Learning weights between a pair of neurons: a long way past Hebb

While many artificial neural nets use a rule to update their weights that does not involve time, It has been found in the brain that Spike-timing-dependent plasticity (STDP) is common. Here, it is not enough to say that neuron A fires at the same time as neuron B and therefore increases the weight between them. For synapses between cortical or hippocampal pyramidal neurons, a presynaptic spike a few milliseconds before a postsynaptic one typically leads to long-term potentiation (LTP), which strengthens the weight whereas the reverse timing leads to depression, which weakens the weight. This way a weight only gets strengthened from an event earlier in time to an event later in time and not vice versa. But this is not the whole story either.
One anomaly occurs when triplets of neural spikes are applied, instead of just pairs.
Consider this triplet

post then pre then post
vs
pre then post then pre

where (‘pre’ is the firing of a presynaptic neuron, and ‘post’ is the firing of a postsynaptic neuron)

Both triplets contain two transitions: (post, pre) and (pre, post)

The only difference is the order of the transitions.

They both should have the same effect, but pre-post-pre with the same timing difference leads to insignificant changes, whereas post-pre-post induces a strong potentiation of synapses in hippocampal cultures.

So Claudia Clopath and Wulfram Gerstner came up with a simple but better theory.

First some terminology. Let U be the instantaneous voltage in the postsynaptic neuron. Let U~ be the voltage over a longer time period in that neuron (a low pass time filter of depolarization will give you that.) You can think of U~ as a moving average of voltage over a longer time period.

They found that if the post synaptic neuron had been depolarized for some time, and subsequently a presynaptic spike occurs, the result is ‘depression’ of the connection. When they say depolarized, they mean depolarized above a threshold T-. T- is a lower threshold compared with T+, which comes into use in ‘potentiation’.
This sequence might happen if a postsynaptic spike happened recently, so the depolarization of the postsynaptic neuron had not completely descended to normal values, and then a presynaptic spike comes in.

Conversely,

Potentiation of the synapse occurs if the following three conditions are met simultaneously:

(i) The momentary postsynaptic voltage U is above a threshold T+ which is around the firing threshold of the neuron. (ii) The low-pass filtered voltage U~ is above T-. (iii) A presynaptic spike occurred a few milliseconds earlier and has left a “trace” x at the site of the synapse. The trace could represent the amount of glutamate bound at the postsynaptic receptor; or the percentage of NMDA receptors in an upregulated state or something similar.

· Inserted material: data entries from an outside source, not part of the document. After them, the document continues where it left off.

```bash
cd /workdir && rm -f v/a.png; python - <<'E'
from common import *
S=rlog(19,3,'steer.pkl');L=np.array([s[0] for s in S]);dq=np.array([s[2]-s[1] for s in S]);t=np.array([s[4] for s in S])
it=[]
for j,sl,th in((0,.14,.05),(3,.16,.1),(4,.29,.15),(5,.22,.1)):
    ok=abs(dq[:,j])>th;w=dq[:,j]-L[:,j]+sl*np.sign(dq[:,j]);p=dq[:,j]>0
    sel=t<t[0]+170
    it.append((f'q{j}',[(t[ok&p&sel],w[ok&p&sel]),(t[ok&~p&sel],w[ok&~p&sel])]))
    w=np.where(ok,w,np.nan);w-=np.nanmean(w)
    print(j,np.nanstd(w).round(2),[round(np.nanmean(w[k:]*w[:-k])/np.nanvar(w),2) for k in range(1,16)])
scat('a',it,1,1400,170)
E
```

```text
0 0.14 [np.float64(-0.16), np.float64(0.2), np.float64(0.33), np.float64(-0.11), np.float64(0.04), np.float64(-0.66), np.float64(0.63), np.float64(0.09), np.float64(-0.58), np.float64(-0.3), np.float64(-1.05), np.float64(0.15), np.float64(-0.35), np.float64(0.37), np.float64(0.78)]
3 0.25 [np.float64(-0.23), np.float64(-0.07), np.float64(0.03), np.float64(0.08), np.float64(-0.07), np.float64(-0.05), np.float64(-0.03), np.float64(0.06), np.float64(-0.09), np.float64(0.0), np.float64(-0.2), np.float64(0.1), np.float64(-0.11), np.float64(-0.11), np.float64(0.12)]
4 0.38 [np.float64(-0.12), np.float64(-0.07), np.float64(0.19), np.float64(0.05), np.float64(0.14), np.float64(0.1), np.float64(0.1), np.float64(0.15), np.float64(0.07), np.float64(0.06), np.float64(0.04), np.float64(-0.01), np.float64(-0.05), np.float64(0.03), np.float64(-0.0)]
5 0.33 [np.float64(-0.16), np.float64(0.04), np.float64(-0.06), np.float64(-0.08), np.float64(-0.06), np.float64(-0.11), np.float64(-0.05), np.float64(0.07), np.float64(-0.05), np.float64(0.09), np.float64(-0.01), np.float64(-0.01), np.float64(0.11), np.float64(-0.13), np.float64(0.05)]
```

Note that the postsynaptic neuron enters the picture twice. First, we need a spike to overcome the threshold T+ and second, the filtered membrane must be depolarized before the spike. This depolarization could be due to earlier action potentials which have left a depolarizing spike after-potential which explains the relevance of post-pre-post or pre-post-pre triplets of spikes or to sustained input at other synapses.

The model takes a weighted combination of both the influence on depression (by the spikes and longer term voltage), and the influence of the same measures on potentiation, and that combination predicts what will happen to the weights in the neuron. In other words, the model doesn’t assume that only one process happens at a time at a synapse, it assumes both happen to some extent, at the same time.

For plasticity experiments considered here, it is crucial to have a spike after depolarization in order to have a trace of the spike lasting for about 50 milliseconds

The model has some complications, for instance:

The plasticity model depends directly on the postsynaptic voltage at the synapse; depending on the location of the synapse along the dendrite, the time course of the voltage is expected to be different.

This means that when a post-synaptic spike occurs, and the depolarization spreads all over the neuron, both forward and backward to the dendrites, since some dendrites are further away than others from the initiating point of the spike their potential will be different and therefore the model might predict different weight changes in one area than another of the same neuron.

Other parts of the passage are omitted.